Dès son apparition, en tant que science au XIXe siècle, l'anthropologie s’est ainsi placée dans un paradigme évolutionniste. Pour les anthropologues de cette époque, l'espèce humaine ne fait qu'un, et donc, chaque société suit la même évolution de l'état de « primitif » jusqu'au modèle de la civilisation occidentale.
B. Antithèse : Ce paradigme au départ exclusif en anthropologie durant de nombreuses années, a été accompagné par la démarche historique et celle de l’archéologie occidentale. il y a de nombreuses critiques à leur apporter.
1. (Paragraphe 1) Tout d'abord, il applique l'évolution (au sens de progrès) à des notions comme l'organisation sociale ou la religion. De plus, il considère que toutes les sociétés évoluent dans le même sens pour arriver à la vraie « civilisation », dont le modèle est la civilisation occidentale moderne. Ce qui est parfaitement contestable.
2. (Paragraphe 2) En ce qui concerne l’Afrique, il perçoit celle-ci d’un seul trait comme s’il ne s’agissait que d’un seul pays. L’Afrique n’est pas le Japon ni la Mésopotamie avec une seule civilisation. Il a plusieurs Afriques. Et donc plusieurs cultures, avec son parcours propre, ses propres originalités.
3. (Paragraphe 3) Enfin, puisque l’Afrique est particulièrement attaquée sur la question de son retard politique qui la maintient encore à rechercher sa transition démocratique, il faudrait (en conséquence de l’argument précédent) noter que plusieurs États africains ont déjà réussi cette transition : le Ghana, le Sénégal, le Bénin, le Libéria, etc. pour ne citer que ces pays d’Afrique occidentale.
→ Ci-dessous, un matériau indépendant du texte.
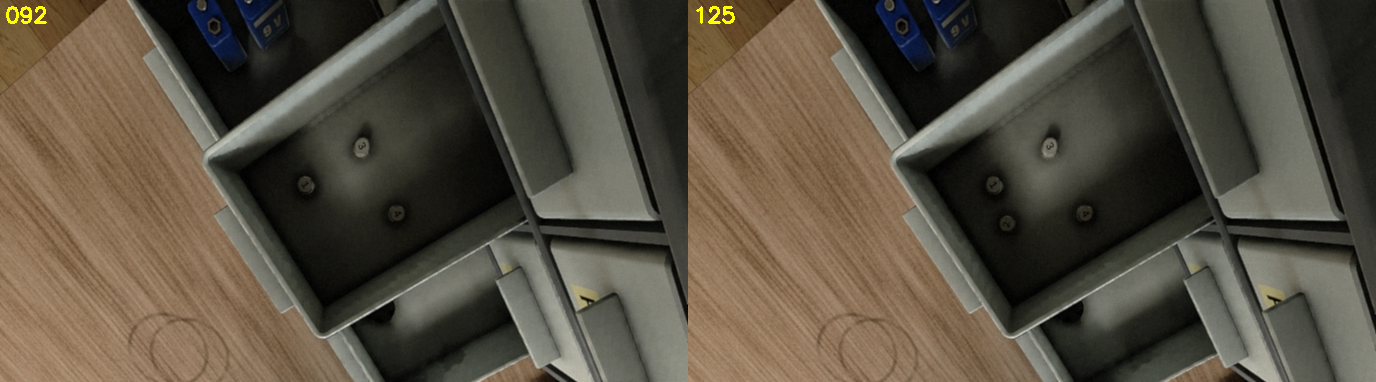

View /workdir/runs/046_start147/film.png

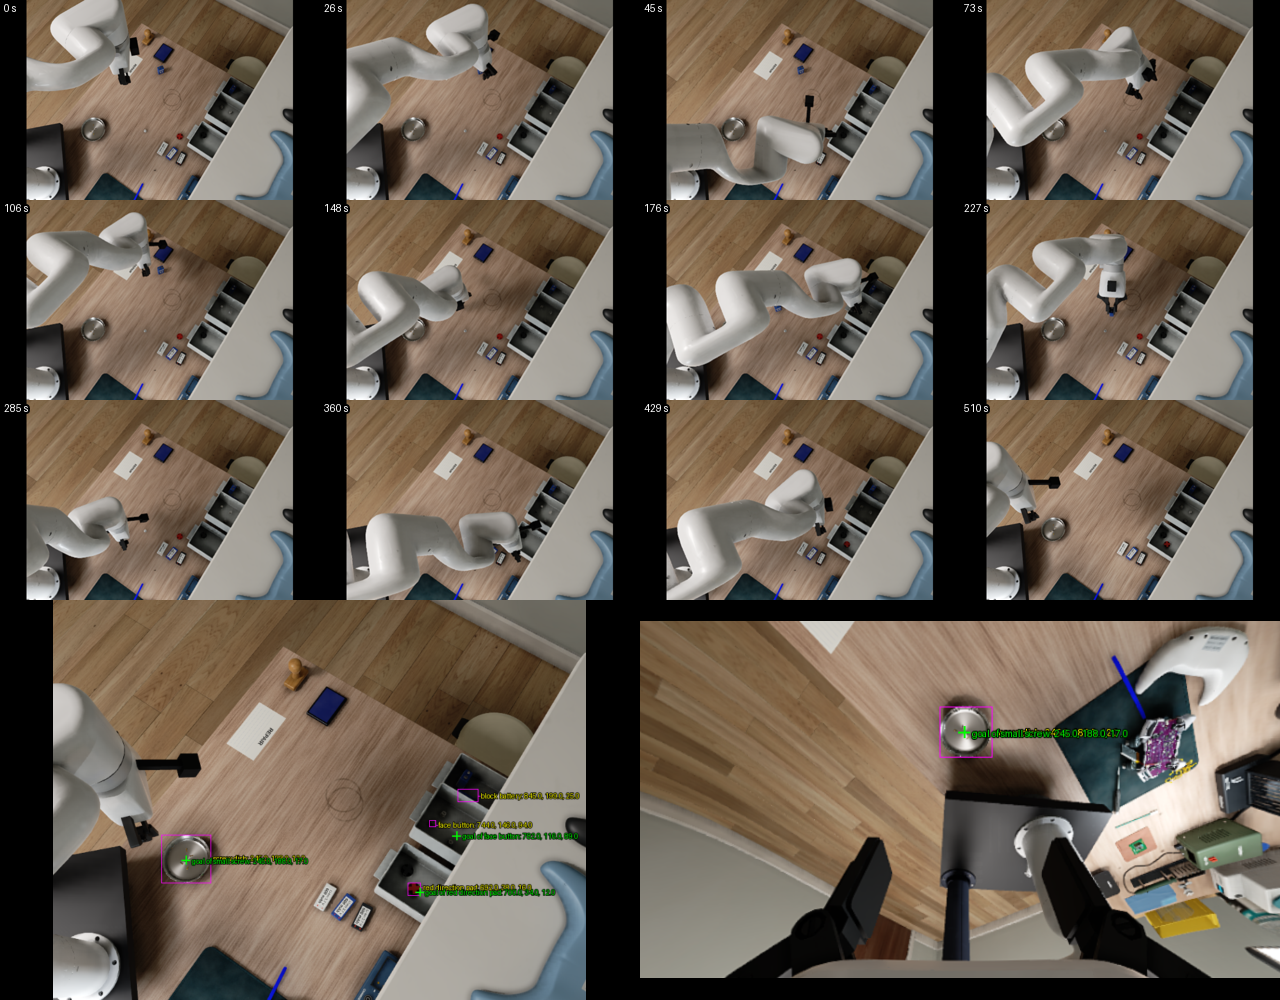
De surcroit, plusieurs autres défis, qui confèrent au monde actuel sa modernité, sont pris aujourd’hui en charge par plusieurs États en Afrique : citer quelques exemples.
C. Synthèse : La transition écologique étant présentée comme le point d’orgue, voire quintessentielle du progrès occidental, on pourrait s’arrêter particulièrement sur ce point et montrer que celle-ci n’est pas liée au progrès de la pensée occidentale, mais une contrainte liée à ses propres perversions.
1. (Paragraphe 1) L’industrialisation en Occident est particulièrement liée aux énergies fossiles et aux émissions de CO2 qui en découlent. Il est donc de la responsabilité des politiques occidentaux de chercher à résoudre ce problème et non pas de le lier à un progrès de la pensée en soi. Il s’agit d’une question de responsabilité et de culpabilité. Dans ce contexte, l’Occident apparait plutôt comme le mauvais élève : celui qui est en retard dans le progrès moral vis-à-vis du reste du monde. Surtout qu’il s’est permis de déverser à maintes reprises ses déchets chez les autres.
2. (Paragraphe 2) : À l’opposé, l’Afrique, peu industrialisée, ne peut et ne doit naturellement se préoccuper de cette question écologique comme d’une question prioritaire. Elle a en effet d’autres priorités. Citer en quelques-unes dignes d’intérêt et viables du point de vue de la morale sociale.
3. (Paragraphe 3) : Mais, cela dit, l’Afrique devrait néanmoins songer à essayer de rattraper son retard sur le reste du monde. Il n’y a pas encore de pays développés dans ce continent et y subsistent encore de graves dysfonctionnements qui les empêchent d’aspirer à devenir des nations fondées sur des critères fondamentaux du respect du Droit, de l’égalité entre les citoyens, des alternances politiques démocratiques, de la prise en compte des valeurs républicaines fondamentales, etc. l’Afrique ne devrait pas considérer cette phrase de manière subjective mais la considérer objectivement et chercher à se positionner dans ce monde contemporain de manière plus positive.
CONSIGNES POUR LA CORRECTION Les correcteurs devront être très vigilants. - Il faut absolument un plan ternaire dialectique sans quoi la copie ne doit même pas avoir la moyenne ; - La thèse ne devra être seulement envisagée que par rapport à la perspective évolutionniste. Toute copie qui ne part pas de là ne saurait avoir la moyenne ; - Chaque partie devra être composée : o D’un chapeau initial annonçant ce qui va suivre dans ladite partie. o De paragraphes distincts typographiquement démarqués les uns des autres. Chaque paragraphe rédigé d’un seul trait avec un seul alinéa au départ. o D’une introduction rédigée d’un seul trait avec un seul alinéa au départ. o D’une conclusion rédigée d’un seul trait avec un seul alinéa au départ. - Les parties du développement devront être typographiquement démarquées - Idem pour la conclusion - Toute copie rédigée en bloc ne saurait avoir plus de 6/20.